Zonal autoshift is a capability where Amazon shifts application resource traffic away from an Availability Zone, on your behalf. Amazon starts an autoshift when internal telemetry indicates that there is an Availability Zone impairment that could potentially impact customers. The internal telemetry incorporates metrics from several sources, including the Amazon network, and the Amazon EC2 and Elastic Load Balancing services.

You must manually enable zonal autoshift for supported Amazon resources.

When you deploy and run Amazon applications on load balancers in multiple (typically three) AZs in a Region, and you pre-scale to support static stability, Amazon can quickly recover customer applications in an AZ by shifting traffic away with an autoshift. By shifting away resource traffic to other AZs in the Region, Amazon can reduce the duration and severity of potential impact caused by power outages, hardware or software issues in an AZ, or other impairments.

The resources supported by ARC provide integrations that mark the specified AZ as unhealthy, which results in traffic being shifted away from the impaired AZ.

When you enable zonal autoshift for a resource, you must also configure a practice run for the resource.
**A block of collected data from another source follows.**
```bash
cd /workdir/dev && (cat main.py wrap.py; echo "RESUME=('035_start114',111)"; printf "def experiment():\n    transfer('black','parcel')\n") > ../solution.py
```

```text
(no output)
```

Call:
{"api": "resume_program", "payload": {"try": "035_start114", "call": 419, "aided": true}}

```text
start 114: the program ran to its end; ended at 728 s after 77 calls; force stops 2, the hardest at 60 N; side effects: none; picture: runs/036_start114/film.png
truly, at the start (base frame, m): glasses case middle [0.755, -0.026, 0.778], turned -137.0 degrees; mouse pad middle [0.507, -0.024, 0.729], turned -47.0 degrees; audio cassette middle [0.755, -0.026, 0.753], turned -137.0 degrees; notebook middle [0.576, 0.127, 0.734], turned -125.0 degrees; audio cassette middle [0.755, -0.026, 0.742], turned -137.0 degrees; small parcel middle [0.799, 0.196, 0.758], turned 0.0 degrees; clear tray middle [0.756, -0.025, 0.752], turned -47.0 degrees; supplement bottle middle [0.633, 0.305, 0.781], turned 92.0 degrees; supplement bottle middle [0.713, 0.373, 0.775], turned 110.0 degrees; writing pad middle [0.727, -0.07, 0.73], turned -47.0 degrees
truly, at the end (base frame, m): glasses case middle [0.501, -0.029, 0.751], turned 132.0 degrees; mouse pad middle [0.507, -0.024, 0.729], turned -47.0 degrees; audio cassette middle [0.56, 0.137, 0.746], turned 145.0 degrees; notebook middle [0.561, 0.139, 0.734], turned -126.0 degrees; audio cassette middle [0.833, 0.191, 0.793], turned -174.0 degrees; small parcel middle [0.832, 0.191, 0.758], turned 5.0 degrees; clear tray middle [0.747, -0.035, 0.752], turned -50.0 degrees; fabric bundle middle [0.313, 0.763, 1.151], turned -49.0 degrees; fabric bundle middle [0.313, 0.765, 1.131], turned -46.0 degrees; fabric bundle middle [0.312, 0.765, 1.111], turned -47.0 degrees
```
Amazon performs practice runs about weekly, for 30 minutes, to help you make sure that you have enough capacity to run your application without one of the Availability Zones in the Region.

As with zonal shift, there are a few specific scenarios where zonal autoshift does not shift traffic away from the AZ. For example, if the load balancer target groups in the AZs don't have any instances, or if all of the instances are unhealthy, then the load balancer is in a fail open state and you can't shift away one of the AZs.